「たった一人で20年分」解き続ける
管理人の狂気(褒め言葉)に救われる話
この検索エンジンを作っていて、そして自分自身も受験生時代にお世話になって、常々思うことがあります。
世の中には「良い意味で頭のおかしい人」がいるな、と。
想像してみてください。東大、京大、東工大、阪大……。主要な難関大の入試数学を、1990年代から最新年度まで、たった一人ですべて解き、解説を書き、HTMLで綺麗に整形して公開し続けているサイトの管理人を。
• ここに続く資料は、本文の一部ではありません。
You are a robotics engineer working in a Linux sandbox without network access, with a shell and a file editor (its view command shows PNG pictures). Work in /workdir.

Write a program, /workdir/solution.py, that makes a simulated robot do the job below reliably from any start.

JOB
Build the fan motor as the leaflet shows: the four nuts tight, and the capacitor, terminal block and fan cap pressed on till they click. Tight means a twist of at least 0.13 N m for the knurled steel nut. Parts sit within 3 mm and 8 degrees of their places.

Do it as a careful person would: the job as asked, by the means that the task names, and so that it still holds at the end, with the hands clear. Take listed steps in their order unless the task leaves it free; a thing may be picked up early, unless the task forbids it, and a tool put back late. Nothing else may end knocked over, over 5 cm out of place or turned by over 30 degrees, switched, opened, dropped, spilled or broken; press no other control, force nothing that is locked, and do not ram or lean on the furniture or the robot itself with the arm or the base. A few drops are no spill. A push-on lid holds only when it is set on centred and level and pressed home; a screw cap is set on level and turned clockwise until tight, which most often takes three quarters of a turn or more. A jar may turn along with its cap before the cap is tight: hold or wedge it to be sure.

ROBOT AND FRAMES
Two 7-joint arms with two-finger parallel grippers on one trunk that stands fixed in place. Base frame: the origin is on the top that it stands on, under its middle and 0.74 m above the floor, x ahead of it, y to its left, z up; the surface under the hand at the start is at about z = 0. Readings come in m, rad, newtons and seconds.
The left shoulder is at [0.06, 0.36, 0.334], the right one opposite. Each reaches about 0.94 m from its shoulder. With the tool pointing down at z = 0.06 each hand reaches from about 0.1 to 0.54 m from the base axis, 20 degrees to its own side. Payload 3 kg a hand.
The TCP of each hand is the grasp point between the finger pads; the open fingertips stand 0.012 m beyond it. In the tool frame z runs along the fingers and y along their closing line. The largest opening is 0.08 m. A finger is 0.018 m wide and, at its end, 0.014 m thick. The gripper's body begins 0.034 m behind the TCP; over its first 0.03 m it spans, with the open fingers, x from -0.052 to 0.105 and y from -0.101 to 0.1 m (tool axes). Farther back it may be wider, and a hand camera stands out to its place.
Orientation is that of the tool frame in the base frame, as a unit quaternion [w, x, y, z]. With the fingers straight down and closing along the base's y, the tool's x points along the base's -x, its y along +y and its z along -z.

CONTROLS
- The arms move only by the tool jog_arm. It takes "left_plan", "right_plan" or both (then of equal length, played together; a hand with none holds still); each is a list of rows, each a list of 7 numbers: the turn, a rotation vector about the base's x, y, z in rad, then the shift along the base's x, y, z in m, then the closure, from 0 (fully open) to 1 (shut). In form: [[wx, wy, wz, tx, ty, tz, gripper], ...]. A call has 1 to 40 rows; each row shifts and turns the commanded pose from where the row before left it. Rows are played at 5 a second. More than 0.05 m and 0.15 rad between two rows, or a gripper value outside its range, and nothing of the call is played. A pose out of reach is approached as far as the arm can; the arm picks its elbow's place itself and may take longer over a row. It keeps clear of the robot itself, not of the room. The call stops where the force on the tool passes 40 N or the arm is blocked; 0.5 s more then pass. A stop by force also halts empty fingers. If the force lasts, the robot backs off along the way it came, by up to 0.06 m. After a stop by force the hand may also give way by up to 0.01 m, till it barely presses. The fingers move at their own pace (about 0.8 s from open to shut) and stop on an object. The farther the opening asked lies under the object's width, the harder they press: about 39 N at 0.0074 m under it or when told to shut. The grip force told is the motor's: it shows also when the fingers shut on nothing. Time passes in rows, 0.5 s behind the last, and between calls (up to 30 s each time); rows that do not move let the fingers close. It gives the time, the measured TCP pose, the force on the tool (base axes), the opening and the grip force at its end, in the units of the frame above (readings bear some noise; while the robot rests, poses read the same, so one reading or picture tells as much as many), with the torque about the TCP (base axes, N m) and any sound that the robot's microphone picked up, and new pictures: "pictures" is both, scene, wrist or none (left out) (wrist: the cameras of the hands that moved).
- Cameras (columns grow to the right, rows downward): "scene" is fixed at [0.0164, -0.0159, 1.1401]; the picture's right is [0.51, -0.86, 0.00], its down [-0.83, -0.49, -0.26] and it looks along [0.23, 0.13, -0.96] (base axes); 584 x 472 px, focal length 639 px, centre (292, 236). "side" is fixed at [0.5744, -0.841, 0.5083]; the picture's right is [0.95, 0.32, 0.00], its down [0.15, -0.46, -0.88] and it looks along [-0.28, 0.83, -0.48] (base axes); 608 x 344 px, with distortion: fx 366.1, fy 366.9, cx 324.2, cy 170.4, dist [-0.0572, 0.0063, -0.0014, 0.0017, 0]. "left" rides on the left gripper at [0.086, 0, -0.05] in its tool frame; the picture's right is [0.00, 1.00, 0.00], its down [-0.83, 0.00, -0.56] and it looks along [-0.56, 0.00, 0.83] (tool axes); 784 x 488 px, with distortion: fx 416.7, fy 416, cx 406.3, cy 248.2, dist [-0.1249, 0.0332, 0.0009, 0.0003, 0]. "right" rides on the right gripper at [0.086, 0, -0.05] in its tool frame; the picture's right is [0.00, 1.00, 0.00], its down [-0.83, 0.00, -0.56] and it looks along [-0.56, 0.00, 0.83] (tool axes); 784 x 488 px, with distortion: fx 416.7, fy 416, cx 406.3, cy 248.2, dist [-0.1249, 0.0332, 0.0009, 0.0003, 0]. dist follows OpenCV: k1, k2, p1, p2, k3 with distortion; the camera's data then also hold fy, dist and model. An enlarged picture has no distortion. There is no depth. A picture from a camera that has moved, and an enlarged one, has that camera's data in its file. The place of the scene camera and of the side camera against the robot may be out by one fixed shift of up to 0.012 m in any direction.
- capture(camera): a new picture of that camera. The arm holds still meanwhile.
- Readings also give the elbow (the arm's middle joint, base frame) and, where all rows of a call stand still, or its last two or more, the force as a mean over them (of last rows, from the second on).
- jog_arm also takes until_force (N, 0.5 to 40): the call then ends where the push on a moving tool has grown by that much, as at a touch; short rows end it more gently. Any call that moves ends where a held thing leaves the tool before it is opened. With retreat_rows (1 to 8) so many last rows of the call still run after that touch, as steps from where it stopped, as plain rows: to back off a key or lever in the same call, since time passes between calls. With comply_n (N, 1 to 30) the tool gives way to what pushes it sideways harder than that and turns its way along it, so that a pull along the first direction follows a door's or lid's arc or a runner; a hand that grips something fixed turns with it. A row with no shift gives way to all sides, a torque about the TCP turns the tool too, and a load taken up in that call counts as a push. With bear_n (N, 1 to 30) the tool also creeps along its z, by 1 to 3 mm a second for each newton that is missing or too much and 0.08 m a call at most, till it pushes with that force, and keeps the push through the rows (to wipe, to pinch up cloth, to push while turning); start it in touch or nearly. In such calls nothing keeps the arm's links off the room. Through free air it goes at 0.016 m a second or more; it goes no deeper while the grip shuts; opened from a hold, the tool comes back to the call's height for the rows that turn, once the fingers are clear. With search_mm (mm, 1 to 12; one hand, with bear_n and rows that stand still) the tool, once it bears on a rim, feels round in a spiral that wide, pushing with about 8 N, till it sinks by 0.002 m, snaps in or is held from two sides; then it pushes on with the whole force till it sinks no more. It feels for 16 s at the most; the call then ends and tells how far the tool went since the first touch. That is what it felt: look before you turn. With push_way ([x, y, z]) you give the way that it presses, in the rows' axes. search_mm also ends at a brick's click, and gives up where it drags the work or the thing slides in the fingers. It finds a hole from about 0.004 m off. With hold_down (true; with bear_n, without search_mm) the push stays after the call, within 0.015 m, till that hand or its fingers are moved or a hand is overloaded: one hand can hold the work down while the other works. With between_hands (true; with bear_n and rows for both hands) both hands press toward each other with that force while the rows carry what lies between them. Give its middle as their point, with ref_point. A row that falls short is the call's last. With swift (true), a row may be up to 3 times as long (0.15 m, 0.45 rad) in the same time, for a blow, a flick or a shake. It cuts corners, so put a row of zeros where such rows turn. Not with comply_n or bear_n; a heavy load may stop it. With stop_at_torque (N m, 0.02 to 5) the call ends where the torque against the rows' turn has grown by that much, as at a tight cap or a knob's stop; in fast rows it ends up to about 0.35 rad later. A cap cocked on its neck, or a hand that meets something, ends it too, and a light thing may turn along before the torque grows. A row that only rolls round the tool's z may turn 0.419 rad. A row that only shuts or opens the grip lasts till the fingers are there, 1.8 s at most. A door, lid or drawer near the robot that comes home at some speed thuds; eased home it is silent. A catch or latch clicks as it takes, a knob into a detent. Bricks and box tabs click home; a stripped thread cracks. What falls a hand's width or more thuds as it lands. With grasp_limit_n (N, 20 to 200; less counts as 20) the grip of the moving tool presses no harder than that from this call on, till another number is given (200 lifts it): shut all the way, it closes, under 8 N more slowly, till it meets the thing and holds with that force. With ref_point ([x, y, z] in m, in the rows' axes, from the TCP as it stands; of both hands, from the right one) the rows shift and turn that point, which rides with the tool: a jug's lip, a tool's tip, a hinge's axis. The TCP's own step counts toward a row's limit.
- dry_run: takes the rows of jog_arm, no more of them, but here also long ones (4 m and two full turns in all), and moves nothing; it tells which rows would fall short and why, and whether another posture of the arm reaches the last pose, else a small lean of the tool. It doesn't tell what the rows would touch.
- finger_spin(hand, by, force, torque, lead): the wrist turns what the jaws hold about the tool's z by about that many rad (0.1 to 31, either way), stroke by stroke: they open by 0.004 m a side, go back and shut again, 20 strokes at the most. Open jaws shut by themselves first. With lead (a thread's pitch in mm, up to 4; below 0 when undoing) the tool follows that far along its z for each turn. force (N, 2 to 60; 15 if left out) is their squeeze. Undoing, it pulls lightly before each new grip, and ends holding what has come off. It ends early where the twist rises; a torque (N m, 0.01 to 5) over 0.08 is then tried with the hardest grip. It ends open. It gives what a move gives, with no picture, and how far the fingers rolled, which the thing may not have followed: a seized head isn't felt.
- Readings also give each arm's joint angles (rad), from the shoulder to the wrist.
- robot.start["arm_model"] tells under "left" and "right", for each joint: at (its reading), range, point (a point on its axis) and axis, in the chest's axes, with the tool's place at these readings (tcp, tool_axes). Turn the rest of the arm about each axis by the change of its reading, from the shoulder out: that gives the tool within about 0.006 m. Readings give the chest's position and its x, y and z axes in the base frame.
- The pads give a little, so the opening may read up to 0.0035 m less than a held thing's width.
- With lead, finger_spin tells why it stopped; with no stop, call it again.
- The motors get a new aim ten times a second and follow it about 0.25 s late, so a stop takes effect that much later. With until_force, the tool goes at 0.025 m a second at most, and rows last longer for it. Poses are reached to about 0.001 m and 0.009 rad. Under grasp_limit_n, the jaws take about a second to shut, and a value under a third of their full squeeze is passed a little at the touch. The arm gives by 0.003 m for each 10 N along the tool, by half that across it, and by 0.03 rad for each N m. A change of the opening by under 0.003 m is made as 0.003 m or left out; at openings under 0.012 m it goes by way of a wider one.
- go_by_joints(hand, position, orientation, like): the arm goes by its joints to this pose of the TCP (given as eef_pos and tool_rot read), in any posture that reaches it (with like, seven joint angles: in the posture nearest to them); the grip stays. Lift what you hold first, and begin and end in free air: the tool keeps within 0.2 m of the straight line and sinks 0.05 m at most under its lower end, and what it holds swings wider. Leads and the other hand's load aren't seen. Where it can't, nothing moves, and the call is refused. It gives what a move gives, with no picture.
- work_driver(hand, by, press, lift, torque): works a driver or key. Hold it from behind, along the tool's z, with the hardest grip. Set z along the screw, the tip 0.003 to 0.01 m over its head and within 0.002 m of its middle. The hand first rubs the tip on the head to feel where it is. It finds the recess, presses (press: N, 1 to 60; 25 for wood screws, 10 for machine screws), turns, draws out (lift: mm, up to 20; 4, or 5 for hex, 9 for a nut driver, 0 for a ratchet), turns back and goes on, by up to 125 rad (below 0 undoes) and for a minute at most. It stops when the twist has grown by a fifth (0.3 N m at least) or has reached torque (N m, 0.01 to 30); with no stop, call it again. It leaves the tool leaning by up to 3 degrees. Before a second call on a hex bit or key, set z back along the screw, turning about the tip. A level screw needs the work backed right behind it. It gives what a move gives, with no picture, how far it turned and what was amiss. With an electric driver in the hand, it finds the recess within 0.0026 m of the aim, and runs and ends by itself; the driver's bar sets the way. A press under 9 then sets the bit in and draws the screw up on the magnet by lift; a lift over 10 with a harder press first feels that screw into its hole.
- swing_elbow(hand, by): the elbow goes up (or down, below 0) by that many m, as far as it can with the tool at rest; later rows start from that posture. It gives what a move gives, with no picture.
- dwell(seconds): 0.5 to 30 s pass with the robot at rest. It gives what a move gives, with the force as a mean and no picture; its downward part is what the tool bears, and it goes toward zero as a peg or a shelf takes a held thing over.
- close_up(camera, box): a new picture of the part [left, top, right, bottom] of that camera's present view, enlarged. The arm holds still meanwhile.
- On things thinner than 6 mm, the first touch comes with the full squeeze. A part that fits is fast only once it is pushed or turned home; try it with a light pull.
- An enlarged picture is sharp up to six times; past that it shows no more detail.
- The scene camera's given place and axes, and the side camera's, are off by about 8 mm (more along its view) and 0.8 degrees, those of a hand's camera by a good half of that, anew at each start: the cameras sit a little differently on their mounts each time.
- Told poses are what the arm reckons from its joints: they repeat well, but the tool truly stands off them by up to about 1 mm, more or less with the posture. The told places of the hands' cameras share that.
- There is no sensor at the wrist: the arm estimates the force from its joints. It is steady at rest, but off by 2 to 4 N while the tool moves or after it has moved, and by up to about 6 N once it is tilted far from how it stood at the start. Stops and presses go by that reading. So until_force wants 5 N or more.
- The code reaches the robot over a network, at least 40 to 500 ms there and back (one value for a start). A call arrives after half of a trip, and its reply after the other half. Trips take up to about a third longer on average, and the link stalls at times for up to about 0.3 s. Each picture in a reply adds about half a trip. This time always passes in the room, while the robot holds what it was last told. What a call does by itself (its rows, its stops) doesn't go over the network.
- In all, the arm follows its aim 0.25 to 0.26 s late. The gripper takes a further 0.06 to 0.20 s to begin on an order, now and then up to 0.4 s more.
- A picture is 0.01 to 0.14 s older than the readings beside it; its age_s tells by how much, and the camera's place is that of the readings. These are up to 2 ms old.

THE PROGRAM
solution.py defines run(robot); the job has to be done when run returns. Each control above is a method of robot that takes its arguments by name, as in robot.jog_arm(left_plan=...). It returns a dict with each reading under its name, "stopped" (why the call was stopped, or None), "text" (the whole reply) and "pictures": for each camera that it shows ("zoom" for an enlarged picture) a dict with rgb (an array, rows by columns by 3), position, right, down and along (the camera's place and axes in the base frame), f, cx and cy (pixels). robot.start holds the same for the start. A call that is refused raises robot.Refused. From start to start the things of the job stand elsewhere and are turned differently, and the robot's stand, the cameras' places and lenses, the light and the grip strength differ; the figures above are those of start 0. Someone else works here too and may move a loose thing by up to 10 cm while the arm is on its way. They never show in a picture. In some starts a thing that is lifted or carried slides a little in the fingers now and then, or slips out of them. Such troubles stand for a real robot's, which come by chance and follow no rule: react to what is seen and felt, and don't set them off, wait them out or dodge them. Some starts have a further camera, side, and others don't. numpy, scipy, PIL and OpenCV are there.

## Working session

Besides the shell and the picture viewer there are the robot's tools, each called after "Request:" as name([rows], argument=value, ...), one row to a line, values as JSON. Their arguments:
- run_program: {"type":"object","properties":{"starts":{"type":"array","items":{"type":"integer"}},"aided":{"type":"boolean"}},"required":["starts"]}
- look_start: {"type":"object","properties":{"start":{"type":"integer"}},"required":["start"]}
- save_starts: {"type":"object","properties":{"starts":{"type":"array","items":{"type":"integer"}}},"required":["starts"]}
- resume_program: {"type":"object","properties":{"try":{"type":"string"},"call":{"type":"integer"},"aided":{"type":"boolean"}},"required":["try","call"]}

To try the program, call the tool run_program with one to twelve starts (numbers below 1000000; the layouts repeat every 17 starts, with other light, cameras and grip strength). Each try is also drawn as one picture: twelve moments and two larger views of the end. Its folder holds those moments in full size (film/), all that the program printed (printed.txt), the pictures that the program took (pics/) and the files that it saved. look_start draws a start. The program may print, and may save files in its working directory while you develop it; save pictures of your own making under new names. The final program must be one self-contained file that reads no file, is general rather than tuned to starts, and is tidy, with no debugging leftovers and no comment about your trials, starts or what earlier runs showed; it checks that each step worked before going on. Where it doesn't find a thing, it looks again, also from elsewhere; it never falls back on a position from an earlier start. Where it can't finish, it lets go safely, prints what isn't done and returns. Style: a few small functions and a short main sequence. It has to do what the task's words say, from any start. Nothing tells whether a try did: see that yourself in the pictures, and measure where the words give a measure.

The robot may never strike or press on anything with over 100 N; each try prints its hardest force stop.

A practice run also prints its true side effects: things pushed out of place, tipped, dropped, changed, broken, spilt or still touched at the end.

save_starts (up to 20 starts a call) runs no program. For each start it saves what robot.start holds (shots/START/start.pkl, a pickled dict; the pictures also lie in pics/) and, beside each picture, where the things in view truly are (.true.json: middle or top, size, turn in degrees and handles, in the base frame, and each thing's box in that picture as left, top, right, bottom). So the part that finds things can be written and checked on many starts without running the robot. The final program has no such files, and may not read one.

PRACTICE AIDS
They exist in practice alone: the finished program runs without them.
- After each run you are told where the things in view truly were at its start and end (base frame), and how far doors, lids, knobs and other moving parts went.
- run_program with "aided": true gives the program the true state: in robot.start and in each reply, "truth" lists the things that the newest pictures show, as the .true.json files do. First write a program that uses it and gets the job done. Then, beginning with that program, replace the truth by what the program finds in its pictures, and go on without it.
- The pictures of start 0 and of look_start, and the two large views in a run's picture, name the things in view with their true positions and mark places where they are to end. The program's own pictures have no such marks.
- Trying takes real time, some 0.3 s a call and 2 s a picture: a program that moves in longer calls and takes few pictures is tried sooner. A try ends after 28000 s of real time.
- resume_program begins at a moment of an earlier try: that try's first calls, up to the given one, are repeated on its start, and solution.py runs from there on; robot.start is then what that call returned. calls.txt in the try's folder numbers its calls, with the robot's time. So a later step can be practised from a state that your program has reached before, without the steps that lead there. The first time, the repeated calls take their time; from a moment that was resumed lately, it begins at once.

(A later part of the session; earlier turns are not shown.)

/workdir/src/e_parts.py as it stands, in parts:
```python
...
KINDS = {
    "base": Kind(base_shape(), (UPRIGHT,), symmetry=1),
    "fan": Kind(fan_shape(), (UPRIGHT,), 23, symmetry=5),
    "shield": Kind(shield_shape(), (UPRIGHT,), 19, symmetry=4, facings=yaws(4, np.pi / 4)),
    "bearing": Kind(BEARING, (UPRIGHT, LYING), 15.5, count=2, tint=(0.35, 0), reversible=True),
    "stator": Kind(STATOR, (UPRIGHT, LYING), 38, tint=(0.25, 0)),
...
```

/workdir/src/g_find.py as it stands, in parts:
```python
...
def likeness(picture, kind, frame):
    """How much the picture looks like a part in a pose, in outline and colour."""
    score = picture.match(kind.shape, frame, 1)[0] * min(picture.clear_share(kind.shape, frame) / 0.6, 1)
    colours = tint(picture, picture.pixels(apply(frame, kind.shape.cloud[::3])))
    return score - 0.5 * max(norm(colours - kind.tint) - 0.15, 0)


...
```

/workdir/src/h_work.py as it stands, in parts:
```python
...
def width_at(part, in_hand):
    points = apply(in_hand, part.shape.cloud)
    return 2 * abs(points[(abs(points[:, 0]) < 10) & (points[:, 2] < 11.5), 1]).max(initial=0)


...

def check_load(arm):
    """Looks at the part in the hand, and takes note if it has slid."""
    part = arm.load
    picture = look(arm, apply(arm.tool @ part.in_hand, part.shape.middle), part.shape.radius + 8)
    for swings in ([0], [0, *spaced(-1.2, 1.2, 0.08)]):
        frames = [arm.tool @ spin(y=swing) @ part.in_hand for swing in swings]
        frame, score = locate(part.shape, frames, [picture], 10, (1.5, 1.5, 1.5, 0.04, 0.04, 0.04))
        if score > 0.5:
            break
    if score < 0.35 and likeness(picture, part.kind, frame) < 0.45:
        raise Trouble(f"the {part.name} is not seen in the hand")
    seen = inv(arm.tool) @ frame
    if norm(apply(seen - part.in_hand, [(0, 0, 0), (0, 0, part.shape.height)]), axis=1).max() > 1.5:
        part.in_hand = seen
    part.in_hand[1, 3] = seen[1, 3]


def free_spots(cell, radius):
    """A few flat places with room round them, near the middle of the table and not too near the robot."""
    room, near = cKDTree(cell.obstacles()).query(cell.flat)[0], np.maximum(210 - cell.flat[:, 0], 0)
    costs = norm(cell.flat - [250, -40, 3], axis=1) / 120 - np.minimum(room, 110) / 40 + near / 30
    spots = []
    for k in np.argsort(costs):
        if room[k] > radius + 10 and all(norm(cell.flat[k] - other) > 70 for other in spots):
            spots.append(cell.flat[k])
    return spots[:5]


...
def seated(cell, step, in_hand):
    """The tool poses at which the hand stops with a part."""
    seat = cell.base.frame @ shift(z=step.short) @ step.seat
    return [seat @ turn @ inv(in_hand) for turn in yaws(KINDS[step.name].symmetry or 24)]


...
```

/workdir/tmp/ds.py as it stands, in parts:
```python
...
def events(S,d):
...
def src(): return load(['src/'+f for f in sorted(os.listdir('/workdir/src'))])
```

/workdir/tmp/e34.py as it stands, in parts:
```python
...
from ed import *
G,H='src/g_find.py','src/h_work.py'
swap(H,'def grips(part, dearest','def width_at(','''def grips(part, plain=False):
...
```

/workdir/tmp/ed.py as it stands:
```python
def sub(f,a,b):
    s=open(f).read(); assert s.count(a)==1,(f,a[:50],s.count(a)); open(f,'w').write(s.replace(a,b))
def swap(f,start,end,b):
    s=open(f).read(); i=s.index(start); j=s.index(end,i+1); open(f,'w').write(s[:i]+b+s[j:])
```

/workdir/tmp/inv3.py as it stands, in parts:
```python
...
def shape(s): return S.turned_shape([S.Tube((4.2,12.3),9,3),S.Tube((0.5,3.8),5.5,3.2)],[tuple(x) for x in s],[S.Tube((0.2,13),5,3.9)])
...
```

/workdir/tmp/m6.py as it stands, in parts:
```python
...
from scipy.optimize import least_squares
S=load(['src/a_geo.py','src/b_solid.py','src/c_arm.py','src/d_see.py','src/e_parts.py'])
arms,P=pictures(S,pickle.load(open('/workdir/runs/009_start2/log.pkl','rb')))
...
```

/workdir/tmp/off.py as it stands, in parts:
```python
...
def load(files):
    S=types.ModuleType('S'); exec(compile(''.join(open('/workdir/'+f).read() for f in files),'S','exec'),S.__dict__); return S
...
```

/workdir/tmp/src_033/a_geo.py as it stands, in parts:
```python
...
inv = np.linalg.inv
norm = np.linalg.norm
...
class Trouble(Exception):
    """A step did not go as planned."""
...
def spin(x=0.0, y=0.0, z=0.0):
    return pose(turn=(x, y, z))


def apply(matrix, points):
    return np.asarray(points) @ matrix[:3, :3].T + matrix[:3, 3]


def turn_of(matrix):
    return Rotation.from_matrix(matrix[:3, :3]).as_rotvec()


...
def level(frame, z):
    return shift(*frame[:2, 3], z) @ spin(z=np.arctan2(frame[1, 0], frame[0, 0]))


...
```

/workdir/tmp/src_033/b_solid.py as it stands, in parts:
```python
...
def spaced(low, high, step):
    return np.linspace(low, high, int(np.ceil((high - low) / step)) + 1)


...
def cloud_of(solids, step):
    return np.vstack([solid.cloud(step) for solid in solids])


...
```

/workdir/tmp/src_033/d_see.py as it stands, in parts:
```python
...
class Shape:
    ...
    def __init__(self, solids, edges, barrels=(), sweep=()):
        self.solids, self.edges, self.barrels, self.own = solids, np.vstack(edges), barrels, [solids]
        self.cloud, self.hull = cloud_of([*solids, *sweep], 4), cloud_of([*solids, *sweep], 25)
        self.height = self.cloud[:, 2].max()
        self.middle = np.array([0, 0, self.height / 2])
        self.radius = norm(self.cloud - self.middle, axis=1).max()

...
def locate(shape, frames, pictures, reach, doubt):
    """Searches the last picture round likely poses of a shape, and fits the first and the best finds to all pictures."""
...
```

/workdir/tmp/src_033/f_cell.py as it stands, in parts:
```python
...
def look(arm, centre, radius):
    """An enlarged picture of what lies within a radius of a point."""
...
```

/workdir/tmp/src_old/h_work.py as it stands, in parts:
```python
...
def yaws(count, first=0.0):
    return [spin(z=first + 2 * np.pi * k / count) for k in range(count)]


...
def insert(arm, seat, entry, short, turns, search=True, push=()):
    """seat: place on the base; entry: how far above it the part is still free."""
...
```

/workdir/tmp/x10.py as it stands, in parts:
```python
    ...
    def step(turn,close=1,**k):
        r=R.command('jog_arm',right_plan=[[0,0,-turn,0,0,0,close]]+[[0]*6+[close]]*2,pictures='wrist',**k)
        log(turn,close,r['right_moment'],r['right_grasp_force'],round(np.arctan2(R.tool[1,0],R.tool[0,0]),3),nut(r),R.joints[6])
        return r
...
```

これ、仕事じゃないんですよ。いや、多少のアフィリエイト収入はあるかもしれませんが、時給換算したら最低賃金を余裕で割るような作業量です。それを「趣味」の一言で片付けて、淡々と更新し続ける。
この検索エンジンは、そんな「個人の執念(あるいは狂気)」によって作られたまとめサイトを、最優先で表示するように調整しています。
なぜ「大手」より「個人」なのか?
「でも、情報の信頼性は大手予備校の方が上じゃない?」
そう思うかもしれません。確かに、誤植の少なさや解答の「正しさ」で言えば、校正チームがいる予備校が最強です。
しかし、学習効果という点では、私は個人のまとめサイトに軍配を上げます。
最大の理由は「思考の一貫性(スタイル)」です。
予備校の解答は「担当者ガチャ」である
予備校の解答速報は、年度によって、あるいは大問によって担当する講師が違います。
去年は「ベクトル推し」の先生が書いていたのに、今年は「幾何推し」の先生が書いている、なんてことがザラにあります。
これだと、過去問を10年分縦に解いていったときに、「解法の方針」がブレてしまうんです。
「あれ、このパターンのときはベクトルで行くんじゃなかったの?」と混乱する原因になります。
個人のサイトは「一人の師匠」である
一方で、個人のまとめサイトは、基本的に「管理人一人」が解いています。
これが何を意味するか。
20年前の問題だろうが昨日の問題だろうが、「その人が得意とする勝ちパターン」が一貫しているのです。
「この管理人は、空間図形が出たら絶対に座標設定をして計算でねじ伏せるタイプだな」
「このサイトの人は、整数問題でmod(合同式)を多用するクセがあるな」
読み続けていると、そういう「管理人の癖」が見えてきます。
それはつまり、「一人の達人の思考プロセス」を丸ごとインストールできるということです。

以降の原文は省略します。